Highest point
- Elevation: 2,221 ft (677 m)
- Prominence: 213 ft (65 m)
- Parent peak: N 42.49416 W 73.32022
- Coordinates: 42°29′39″N 73°19′13″W﻿ / ﻿42.49416°N 73.32022°W

Geography
- Location: Berkshire County, Massachusetts
- Parent range: Taconic Mountains

Geology
- Rock age: Ordovician
- Mountain type(s): Thrust fault; metamorphic rock and sedimentary rock

Climbing
- Easiest route: Pine Mountain Trail

= Pine Mountain (Taconic Mountains) =

Mountain in Massachusetts, United States

Pine Mountain, 2221 ft, is a prominent peak in the Taconic Mountains of western Massachusetts. The mountain is located in Pittsfield State Forest and is traversed by the Pine Mountain Trail, which connects to the 35 mi Taconic Crest hiking trail and the 12.1 mi multi-use Taconic Skyline Trail.
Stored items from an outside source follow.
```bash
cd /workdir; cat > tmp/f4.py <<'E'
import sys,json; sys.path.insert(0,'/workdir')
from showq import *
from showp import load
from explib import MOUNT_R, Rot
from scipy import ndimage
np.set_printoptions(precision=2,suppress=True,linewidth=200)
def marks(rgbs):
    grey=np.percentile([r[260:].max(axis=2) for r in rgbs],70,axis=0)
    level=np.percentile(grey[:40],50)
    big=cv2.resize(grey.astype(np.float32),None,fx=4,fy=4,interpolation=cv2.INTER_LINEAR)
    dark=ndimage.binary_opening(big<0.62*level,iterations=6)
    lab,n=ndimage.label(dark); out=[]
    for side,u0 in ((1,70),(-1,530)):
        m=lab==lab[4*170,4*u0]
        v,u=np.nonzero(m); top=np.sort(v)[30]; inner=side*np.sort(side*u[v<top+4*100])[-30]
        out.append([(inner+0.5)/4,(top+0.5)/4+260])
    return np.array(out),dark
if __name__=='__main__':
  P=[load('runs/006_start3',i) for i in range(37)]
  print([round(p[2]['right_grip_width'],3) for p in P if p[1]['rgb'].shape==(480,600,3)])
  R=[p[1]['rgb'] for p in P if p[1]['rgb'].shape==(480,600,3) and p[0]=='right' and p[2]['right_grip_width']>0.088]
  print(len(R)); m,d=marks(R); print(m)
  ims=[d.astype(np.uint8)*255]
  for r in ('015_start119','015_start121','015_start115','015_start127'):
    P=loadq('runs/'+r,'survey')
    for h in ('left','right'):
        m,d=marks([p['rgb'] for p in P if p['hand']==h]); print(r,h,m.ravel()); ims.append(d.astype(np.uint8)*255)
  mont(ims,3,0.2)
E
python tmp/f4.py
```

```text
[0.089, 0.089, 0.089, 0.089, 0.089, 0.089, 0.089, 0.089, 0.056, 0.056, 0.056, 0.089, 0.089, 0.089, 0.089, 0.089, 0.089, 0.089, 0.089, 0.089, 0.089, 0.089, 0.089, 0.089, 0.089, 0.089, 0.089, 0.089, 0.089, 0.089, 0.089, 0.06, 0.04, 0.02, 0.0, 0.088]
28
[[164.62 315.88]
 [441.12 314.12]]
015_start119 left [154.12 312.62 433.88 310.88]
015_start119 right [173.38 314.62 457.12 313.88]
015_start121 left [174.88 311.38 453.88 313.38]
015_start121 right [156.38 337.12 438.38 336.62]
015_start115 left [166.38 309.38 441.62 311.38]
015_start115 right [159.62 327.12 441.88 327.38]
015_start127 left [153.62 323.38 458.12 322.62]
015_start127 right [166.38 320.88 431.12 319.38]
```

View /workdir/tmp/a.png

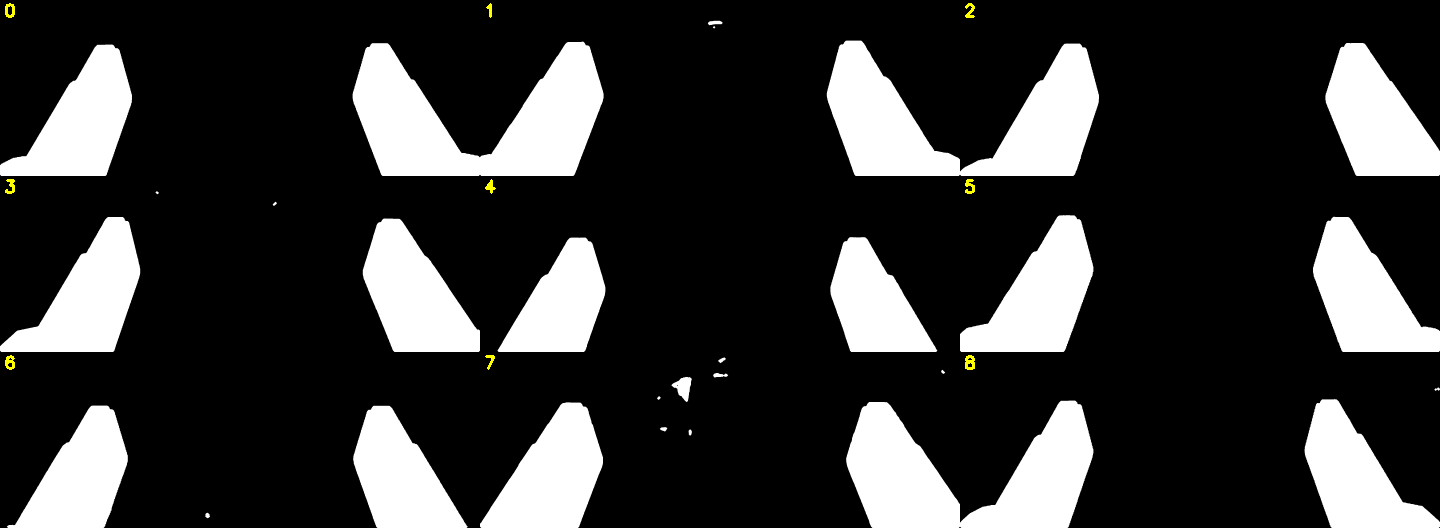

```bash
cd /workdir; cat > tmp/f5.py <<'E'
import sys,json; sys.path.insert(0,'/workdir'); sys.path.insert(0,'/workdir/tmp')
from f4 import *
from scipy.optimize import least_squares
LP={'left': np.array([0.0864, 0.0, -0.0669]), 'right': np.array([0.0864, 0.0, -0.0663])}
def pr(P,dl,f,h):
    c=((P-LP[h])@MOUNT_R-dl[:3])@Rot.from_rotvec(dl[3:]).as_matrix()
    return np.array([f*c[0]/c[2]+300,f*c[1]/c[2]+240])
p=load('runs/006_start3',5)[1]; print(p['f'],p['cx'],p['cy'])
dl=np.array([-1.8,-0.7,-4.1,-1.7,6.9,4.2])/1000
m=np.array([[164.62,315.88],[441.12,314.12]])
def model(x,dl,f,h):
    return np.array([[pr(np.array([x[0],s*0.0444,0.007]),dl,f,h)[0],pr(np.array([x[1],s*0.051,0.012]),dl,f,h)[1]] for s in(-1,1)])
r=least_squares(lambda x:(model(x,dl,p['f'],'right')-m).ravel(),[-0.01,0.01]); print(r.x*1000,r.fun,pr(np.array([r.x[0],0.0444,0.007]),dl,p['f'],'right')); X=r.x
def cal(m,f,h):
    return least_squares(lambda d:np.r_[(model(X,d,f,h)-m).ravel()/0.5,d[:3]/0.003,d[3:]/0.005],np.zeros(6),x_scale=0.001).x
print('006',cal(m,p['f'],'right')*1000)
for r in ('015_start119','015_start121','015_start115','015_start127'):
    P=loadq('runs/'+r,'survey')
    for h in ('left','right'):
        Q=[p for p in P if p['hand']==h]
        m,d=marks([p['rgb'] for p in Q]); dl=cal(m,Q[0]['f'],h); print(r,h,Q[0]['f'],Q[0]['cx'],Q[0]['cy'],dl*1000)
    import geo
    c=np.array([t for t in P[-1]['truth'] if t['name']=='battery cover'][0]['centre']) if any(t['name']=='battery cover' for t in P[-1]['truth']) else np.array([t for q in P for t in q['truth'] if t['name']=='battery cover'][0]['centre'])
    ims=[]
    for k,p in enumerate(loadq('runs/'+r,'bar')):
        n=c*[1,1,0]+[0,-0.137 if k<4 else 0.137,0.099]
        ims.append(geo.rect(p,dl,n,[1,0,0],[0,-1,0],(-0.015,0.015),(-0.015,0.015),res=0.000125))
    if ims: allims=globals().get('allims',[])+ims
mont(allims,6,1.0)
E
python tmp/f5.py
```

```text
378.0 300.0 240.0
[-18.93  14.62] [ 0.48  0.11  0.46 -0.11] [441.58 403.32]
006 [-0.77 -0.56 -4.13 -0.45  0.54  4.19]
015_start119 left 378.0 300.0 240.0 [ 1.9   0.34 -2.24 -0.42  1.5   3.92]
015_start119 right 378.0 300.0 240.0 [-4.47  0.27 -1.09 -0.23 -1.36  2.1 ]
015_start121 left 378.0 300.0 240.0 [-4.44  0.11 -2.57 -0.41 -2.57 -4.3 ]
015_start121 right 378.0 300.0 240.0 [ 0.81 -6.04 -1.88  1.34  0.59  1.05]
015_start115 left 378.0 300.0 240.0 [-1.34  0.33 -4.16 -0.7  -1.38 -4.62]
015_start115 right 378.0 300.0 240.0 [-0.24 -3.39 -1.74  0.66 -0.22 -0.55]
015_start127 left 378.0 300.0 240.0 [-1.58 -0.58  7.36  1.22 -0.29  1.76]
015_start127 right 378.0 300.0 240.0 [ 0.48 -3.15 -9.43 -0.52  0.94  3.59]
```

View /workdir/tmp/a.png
The summit and west side of Pine Mountain are located within Hancock, Massachusetts; the east side is within Pittsfield, Massachusetts. Pine Mountain shares the summit ridge with Tower Mountain to the west; Smith Mountain is located south along the ridgeline, and Berry Mountain to the north. Tilden Swamp, a highland bog, is located just below the summit to the northwest. The mountain drains into Hawthorne Brook, Parker Brook, and Onota Lake, thence to the Housatonic River and Long Island Sound.